Erika Ebener – Kitab Undang-undang Hukum Pidana Republik Indonesia baru saja disahkan. Ada beberapa pasal baru dimuat didalamnya yang katanya sangat kontroversial. Salah satu pasal dari 7 pasal yang diributkan melanggar hak asasi manusia adalah pasal tentang perzinahan. Tak pelak, pasal perzinahan ini menuai pro dan kontra tak hanya dari masyarakat di dalam negeri tetapi juga masyarakat negara-negara tetangga.

Sebagian orang Indonesia ini kadang memang sangat aneh. Undang-Undang negeri sendiri yang dibuat oleh wakil rakyat, sering dikritik dan dicemooh bahkan tak jarang juga di demo sampai berjilid-jilid. Padahal, sejauh ini, pasal-pasal yang dikritik, dicemooh dan didemo justru pasal-pasal yang sebenarnya sangat melindungi kepentingan warga negara. Selain itu, terhadap undang-undang yang telah disahkan, sudah tidak bisa diganggu gugat seberapa kerasnya kritikan, cemoohan atau aksi demo dilakukan. Karena sudah menjadi prosedur dan mekanisme hukum di NKRI, jika ada pasal yang dipandang merugikan rakyat Indonesia, maka hanya dengan cara mengajukan uji materi ke Mahkamah Konstitusi lah cara untuk merubahnya.
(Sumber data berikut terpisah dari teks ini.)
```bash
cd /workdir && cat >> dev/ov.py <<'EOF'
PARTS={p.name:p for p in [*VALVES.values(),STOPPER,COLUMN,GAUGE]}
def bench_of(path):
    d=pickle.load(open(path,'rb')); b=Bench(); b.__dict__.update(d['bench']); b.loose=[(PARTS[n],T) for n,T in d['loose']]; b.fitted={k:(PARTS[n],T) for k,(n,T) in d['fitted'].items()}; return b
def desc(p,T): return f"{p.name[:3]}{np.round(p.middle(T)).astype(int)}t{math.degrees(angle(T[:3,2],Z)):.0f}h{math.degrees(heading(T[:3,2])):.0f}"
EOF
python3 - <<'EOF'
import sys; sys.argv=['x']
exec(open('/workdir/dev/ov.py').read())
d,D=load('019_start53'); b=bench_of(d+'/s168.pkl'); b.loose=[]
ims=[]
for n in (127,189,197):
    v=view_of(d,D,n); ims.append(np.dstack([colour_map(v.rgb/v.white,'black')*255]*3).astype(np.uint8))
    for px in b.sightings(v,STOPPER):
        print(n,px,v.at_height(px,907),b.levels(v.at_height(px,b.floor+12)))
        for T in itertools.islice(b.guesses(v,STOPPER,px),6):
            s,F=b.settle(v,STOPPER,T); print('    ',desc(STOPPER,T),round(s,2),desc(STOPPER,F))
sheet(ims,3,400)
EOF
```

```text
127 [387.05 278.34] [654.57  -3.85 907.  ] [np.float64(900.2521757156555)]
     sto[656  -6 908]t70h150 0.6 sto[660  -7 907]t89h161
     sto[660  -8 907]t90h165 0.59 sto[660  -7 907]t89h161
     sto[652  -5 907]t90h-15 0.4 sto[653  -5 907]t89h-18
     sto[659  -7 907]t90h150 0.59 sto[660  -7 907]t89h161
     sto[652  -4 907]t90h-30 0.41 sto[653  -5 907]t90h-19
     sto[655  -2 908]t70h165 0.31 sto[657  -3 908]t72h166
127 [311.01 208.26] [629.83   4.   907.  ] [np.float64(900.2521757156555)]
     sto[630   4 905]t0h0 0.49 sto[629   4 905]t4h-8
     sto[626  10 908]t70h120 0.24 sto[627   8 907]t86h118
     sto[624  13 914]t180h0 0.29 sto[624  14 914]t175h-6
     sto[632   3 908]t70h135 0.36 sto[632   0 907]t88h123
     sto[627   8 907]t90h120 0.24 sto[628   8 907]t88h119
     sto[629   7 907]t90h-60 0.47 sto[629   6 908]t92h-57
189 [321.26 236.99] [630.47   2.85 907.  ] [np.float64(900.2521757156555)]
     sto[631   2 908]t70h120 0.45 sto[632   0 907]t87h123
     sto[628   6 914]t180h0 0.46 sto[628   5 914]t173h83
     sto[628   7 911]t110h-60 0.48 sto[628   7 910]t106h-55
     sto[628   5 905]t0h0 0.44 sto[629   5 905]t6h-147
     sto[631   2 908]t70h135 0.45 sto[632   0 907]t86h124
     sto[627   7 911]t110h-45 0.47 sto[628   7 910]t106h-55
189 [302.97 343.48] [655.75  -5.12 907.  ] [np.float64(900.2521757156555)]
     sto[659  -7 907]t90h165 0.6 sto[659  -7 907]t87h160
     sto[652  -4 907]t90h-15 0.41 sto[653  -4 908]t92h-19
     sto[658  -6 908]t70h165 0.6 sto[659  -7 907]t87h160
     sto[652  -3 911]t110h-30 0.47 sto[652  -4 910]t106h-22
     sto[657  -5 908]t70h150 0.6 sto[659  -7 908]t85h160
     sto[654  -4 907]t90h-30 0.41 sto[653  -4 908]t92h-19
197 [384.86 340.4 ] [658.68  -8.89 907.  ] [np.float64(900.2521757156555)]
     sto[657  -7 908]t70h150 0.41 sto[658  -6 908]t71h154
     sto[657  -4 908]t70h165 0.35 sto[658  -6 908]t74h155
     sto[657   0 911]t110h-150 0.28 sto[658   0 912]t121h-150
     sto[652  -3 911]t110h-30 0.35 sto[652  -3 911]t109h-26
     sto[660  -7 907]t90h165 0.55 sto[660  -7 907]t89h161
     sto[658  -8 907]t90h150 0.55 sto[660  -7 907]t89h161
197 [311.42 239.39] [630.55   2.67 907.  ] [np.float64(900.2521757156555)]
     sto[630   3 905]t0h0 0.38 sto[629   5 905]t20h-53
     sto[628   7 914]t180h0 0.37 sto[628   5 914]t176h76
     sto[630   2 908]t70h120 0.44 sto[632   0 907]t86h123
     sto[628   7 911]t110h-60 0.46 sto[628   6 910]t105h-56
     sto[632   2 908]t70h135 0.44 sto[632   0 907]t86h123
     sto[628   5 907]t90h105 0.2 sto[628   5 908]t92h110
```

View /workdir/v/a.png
Nah, begitu pula dengan 7 pasal yang dimuat di dalam Kitab Undang-Undang Hukum Pidana yang baru yag dipandang kontroversial. Tapi jika kita telaah dengan lebih teliti, dipikirkan dengan lebih dalam dan pahami dengan seksama, tidak ada satu pasal pun yang merugikan apalagi dianggap kontroversial. Saya coba kupas Pasal yang menyangkut perzinahandalam KUHP yang banyak mendapatkan kritikan.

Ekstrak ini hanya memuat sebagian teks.